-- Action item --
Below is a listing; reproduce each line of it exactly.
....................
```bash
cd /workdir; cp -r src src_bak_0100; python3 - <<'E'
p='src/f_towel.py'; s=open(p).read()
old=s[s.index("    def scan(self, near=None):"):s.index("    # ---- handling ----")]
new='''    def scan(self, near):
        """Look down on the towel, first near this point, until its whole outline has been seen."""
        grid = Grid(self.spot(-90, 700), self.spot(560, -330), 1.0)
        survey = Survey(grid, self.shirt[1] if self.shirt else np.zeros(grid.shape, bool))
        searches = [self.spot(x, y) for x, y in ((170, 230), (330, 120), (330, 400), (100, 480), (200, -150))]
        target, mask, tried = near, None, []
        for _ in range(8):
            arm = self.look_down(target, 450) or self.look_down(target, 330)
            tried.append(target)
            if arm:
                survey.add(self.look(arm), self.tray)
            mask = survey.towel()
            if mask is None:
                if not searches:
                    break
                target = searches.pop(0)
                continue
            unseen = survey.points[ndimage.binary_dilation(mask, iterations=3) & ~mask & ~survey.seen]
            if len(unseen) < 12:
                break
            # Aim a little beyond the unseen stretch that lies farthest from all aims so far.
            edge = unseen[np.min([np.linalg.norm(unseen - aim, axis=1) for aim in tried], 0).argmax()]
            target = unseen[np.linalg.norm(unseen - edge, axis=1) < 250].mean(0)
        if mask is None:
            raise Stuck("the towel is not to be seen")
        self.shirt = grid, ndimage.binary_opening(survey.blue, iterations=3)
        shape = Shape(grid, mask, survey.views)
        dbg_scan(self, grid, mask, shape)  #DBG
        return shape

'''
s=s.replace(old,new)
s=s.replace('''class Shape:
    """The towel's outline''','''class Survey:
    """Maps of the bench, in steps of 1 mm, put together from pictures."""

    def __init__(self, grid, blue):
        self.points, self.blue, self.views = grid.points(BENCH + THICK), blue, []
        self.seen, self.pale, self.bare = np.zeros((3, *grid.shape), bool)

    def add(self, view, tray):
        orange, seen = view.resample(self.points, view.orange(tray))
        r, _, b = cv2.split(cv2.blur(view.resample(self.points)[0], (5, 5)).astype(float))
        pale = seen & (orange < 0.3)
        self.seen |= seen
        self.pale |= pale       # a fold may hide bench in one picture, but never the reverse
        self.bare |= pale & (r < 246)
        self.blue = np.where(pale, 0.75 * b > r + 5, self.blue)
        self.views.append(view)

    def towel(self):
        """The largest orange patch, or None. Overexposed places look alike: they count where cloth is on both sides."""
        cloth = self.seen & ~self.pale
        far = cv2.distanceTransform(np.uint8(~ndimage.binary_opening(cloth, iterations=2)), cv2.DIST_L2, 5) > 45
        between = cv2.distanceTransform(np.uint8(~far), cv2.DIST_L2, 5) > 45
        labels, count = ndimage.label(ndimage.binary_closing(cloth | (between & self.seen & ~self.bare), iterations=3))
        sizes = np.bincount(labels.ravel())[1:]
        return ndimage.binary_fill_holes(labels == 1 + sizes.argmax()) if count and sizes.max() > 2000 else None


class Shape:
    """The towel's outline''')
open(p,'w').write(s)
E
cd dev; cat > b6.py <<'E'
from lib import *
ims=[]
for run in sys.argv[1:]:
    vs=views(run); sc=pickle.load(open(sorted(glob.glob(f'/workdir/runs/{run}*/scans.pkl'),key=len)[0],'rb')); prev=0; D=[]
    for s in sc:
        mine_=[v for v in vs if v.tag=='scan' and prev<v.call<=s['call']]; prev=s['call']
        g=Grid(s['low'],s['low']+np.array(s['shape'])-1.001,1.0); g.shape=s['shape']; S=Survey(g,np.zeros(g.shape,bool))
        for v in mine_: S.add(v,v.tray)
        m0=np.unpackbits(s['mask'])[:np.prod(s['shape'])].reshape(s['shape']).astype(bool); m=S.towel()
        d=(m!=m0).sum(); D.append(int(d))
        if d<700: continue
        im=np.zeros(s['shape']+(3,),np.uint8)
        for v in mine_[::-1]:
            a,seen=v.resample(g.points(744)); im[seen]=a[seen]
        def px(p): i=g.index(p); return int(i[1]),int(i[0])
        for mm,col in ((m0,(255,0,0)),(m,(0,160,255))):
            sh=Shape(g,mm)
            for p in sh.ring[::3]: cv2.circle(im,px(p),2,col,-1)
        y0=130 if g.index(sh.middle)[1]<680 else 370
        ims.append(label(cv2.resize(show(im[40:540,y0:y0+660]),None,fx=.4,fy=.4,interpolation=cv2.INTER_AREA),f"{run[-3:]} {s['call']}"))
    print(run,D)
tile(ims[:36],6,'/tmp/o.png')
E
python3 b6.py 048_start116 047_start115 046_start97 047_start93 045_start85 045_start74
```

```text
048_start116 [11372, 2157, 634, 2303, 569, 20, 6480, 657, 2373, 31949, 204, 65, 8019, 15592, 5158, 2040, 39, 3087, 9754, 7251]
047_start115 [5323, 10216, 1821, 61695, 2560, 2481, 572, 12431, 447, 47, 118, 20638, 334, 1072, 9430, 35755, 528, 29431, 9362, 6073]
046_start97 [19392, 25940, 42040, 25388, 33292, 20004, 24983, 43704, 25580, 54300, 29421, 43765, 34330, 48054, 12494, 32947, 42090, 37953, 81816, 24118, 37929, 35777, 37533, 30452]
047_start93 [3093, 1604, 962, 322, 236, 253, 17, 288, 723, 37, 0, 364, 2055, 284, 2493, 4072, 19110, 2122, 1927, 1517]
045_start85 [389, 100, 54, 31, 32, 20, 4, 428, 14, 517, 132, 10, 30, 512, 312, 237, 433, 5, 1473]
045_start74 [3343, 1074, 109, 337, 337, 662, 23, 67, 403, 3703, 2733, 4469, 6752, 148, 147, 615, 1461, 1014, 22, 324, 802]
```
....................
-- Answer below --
```bash
cd /workdir; cp -r src src_bak_0100; python3 - <<'E'
p='src/f_towel.py'; s=open(p).read()
old=s[s.index("    def scan(self, near=None):"):s.index("    # ---- handling ----")]
new='''    def scan(self, near):
        """Look down on the towel, first near this point, until its whole outline has been seen."""
        grid = Grid(self.spot(-90, 700), self.spot(560, -330), 1.0)
        survey = Survey(grid, self.shirt[1] if self.shirt else np.zeros(grid.shape, bool))
        searches = [self.spot(x, y) for x, y in ((170, 230), (330, 120), (330, 400), (100, 480), (200, -150))]
        target, mask, tried = near, None, []
        for _ in range(8):
            arm = self.look_down(target, 450) or self.look_down(target, 330)
            tried.append(target)
            if arm:
                survey.add(self.look(arm), self.tray)
            mask = survey.towel()
            if mask is None:
                if not searches:
                    break
                target = searches.pop(0)
                continue
            unseen = survey.points[ndimage.binary_dilation(mask, iterations=3) & ~mask & ~survey.seen]
            if len(unseen) < 12:
                break
            # Aim a little beyond the unseen stretch that lies farthest from all aims so far.
            edge = unseen[np.min([np.linalg.norm(unseen - aim, axis=1) for aim in tried], 0).argmax()]
            target = unseen[np.linalg.norm(unseen - edge, axis=1) < 250].mean(0)
        if mask is None:
            raise Stuck("the towel is not to be seen")
        self.shirt = grid, ndimage.binary_opening(survey.blue, iterations=3)
        shape = Shape(grid, mask, survey.views)
        dbg_scan(self, grid, mask, shape)  #DBG
        return shape

'''
s=s.replace(old,new)
s=s.replace('''class Shape:
    """The towel's outline''','''class Survey:
    """Maps of the bench, in steps of 1 mm, put together from pictures."""

    def __init__(self, grid, blue):
        self.points, self.blue, self.views = grid.points(BENCH + THICK), blue, []
        self.seen, self.pale, self.bare = np.zeros((3, *grid.shape), bool)

    def add(self, view, tray):
        orange, seen = view.resample(self.points, view.orange(tray))
        r, _, b = cv2.split(cv2.blur(view.resample(self.points)[0], (5, 5)).astype(float))
        pale = seen & (orange < 0.3)
        self.seen |= seen
        self.pale |= pale       # a fold may hide bench in one picture, but never the reverse
        self.bare |= pale & (r < 246)
        self.blue = np.where(pale, 0.75 * b > r + 5, self.blue)
        self.views.append(view)

    def towel(self):
        """The largest orange patch, or None. Overexposed places look alike: they count where cloth is on both sides."""
        cloth = self.seen & ~self.pale
        far = cv2.distanceTransform(np.uint8(~ndimage.binary_opening(cloth, iterations=2)), cv2.DIST_L2, 5) > 45
        between = cv2.distanceTransform(np.uint8(~far), cv2.DIST_L2, 5) > 45
        labels, count = ndimage.label(ndimage.binary_closing(cloth | (between & self.seen & ~self.bare), iterations=3))
        sizes = np.bincount(labels.ravel())[1:]
        return ndimage.binary_fill_holes(labels == 1 + sizes.argmax()) if count and sizes.max() > 2000 else None


class Shape:
    """The towel's outline''')
open(p,'w').write(s)
E
cd dev; cat > b6.py <<'E'
from lib import *
ims=[]
for run in sys.argv[1:]:
    vs=views(run); sc=pickle.load(open(sorted(glob.glob(f'/workdir/runs/{run}*/scans.pkl'),key=len)[0],'rb')); prev=0; D=[]
    for s in sc:
        mine_=[v for v in vs if v.tag=='scan' and prev<v.call<=s['call']]; prev=s['call']
        g=Grid(s['low'],s['low']+np.array(s['shape'])-1.001,1.0); g.shape=s['shape']; S=Survey(g,np.zeros(g.shape,bool))
        for v in mine_: S.add(v,v.tray)
        m0=np.unpackbits(s['mask'])[:np.prod(s['shape'])].reshape(s['shape']).astype(bool); m=S.towel()
        d=(m!=m0).sum(); D.append(int(d))
        if d<700: continue
        im=np.zeros(s['shape']+(3,),np.uint8)
        for v in mine_[::-1]:
            a,seen=v.resample(g.points(744)); im[seen]=a[seen]
        def px(p): i=g.index(p); return int(i[1]),int(i[0])
        for mm,col in ((m0,(255,0,0)),(m,(0,160,255))):
            sh=Shape(g,mm)
            for p in sh.ring[::3]: cv2.circle(im,px(p),2,col,-1)
        y0=130 if g.index(sh.middle)[1]<680 else 370
        ims.append(label(cv2.resize(show(im[40:540,y0:y0+660]),None,fx=.4,fy=.4,interpolation=cv2.INTER_AREA),f"{run[-3:]} {s['call']}"))
    print(run,D)
tile(ims[:36],6,'/tmp/o.png')
E
python3 b6.py 048_start116 047_start115 046_start97 047_start93 045_start85 045_start74
```

```text
048_start116 [11372, 2157, 634, 2303, 569, 20, 6480, 657, 2373, 31949, 204, 65, 8019, 15592, 5158, 2040, 39, 3087, 9754, 7251]
047_start115 [5323, 10216, 1821, 61695, 2560, 2481, 572, 12431, 447, 47, 118, 20638, 334, 1072, 9430, 35755, 528, 29431, 9362, 6073]
046_start97 [19392, 25940, 42040, 25388, 33292, 20004, 24983, 43704, 25580, 54300, 29421, 43765, 34330, 48054, 12494, 32947, 42090, 37953, 81816, 24118, 37929, 35777, 37533, 30452]
047_start93 [3093, 1604, 962, 322, 236, 253, 17, 288, 723, 37, 0, 364, 2055, 284, 2493, 4072, 19110, 2122, 1927, 1517]
045_start85 [389, 100, 54, 31, 32, 20, 4, 428, 14, 517, 132, 10, 30, 512, 312, 237, 433, 5, 1473]
045_start74 [3343, 1074, 109, 337, 337, 662, 23, 67, 403, 3703, 2733, 4469, 6752, 148, 147, 615, 1461, 1014, 22, 324, 802]
```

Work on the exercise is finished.